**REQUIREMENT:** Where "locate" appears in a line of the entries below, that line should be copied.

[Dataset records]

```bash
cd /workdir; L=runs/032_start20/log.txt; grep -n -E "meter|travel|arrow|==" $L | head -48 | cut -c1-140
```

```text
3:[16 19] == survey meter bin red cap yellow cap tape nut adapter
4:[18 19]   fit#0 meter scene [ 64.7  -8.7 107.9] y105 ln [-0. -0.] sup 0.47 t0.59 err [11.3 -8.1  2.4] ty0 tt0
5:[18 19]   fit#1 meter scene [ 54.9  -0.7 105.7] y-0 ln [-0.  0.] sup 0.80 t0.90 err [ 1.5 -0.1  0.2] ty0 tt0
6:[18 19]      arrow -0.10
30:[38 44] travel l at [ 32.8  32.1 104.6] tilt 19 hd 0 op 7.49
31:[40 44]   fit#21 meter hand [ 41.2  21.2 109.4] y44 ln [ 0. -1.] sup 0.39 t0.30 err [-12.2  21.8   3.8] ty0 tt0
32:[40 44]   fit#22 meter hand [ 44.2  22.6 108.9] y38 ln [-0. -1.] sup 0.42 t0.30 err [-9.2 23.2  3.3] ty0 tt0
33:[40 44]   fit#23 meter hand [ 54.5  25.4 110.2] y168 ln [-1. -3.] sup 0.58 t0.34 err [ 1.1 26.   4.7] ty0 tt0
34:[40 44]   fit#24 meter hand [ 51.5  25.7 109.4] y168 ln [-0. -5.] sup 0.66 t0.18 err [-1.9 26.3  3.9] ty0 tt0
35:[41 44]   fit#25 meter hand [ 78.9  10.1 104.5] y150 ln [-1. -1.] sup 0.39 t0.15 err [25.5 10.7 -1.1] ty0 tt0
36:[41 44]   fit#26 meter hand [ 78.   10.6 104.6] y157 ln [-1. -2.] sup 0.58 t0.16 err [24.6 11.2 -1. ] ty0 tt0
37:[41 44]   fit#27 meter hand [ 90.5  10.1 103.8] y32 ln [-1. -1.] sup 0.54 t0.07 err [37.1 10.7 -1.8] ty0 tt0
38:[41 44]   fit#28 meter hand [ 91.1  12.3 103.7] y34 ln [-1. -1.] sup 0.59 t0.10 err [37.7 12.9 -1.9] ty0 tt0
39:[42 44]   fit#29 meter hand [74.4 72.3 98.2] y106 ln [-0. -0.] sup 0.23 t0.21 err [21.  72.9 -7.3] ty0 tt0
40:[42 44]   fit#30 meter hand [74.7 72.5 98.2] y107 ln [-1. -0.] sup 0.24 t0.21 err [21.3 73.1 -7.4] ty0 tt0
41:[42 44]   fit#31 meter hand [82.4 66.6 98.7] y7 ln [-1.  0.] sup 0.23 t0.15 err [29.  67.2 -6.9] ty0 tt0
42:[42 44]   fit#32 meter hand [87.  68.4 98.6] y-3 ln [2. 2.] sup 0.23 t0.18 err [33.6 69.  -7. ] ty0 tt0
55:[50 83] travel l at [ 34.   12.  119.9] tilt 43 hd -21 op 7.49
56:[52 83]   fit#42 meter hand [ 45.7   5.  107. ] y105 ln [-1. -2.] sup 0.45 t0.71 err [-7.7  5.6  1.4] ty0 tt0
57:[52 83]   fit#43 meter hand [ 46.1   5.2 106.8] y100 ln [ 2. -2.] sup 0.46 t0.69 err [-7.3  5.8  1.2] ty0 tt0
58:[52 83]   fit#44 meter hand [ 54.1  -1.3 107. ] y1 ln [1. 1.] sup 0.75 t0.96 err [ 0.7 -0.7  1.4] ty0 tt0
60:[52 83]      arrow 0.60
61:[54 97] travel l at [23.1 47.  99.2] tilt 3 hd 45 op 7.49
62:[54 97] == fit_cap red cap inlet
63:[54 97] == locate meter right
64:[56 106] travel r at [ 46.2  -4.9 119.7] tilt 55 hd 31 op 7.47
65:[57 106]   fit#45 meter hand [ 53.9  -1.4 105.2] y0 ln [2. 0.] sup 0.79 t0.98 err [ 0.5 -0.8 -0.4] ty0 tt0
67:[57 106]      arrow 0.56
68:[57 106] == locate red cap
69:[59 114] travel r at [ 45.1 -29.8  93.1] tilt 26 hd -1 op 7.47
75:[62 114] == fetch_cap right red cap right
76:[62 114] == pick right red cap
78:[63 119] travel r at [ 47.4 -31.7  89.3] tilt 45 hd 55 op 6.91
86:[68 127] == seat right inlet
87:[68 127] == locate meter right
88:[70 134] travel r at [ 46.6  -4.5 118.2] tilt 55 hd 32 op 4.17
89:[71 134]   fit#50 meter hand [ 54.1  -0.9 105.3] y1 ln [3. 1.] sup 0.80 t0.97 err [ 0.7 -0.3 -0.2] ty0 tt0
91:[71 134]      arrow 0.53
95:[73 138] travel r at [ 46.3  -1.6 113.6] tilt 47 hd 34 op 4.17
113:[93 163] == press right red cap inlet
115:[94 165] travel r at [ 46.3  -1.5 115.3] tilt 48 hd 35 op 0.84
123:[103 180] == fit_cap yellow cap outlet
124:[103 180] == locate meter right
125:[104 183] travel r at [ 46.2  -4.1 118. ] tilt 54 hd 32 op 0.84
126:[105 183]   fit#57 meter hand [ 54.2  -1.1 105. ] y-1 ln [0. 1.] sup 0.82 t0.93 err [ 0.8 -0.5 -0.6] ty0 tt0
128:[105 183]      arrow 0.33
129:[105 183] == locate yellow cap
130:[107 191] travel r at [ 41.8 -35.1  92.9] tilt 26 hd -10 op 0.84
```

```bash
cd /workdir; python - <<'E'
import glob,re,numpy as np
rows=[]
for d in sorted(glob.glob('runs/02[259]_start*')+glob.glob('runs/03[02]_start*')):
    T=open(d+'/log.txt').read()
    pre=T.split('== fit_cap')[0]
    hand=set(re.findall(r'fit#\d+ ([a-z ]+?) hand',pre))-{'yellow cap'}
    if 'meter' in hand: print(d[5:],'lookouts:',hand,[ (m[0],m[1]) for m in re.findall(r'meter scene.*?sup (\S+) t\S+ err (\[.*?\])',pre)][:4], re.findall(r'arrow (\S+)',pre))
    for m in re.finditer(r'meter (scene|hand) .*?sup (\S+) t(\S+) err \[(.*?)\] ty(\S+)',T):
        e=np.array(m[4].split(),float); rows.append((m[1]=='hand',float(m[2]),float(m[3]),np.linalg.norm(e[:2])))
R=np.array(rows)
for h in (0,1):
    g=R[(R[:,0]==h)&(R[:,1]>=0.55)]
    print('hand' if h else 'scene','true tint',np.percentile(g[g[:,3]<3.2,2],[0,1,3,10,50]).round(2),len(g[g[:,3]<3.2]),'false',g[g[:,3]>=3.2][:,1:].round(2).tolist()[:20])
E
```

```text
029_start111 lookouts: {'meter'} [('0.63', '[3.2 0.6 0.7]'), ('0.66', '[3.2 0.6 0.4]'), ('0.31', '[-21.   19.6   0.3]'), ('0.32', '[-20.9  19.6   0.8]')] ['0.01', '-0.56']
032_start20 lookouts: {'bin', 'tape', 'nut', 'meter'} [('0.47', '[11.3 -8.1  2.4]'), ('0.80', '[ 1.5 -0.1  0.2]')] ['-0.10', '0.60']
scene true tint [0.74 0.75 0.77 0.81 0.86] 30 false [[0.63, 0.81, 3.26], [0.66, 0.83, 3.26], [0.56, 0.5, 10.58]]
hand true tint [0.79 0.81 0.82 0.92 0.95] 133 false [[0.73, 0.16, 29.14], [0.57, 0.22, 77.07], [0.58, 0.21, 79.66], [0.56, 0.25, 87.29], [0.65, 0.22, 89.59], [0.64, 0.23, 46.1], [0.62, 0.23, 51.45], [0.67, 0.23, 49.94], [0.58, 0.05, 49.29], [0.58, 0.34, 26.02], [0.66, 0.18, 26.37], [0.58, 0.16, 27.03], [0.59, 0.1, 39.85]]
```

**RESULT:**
63:[54 97] == locate meter right
68:[57 106] == locate red cap
87:[68 127] == locate meter right
124:[103 180] == locate meter right
129:[105 183] == locate yellow cap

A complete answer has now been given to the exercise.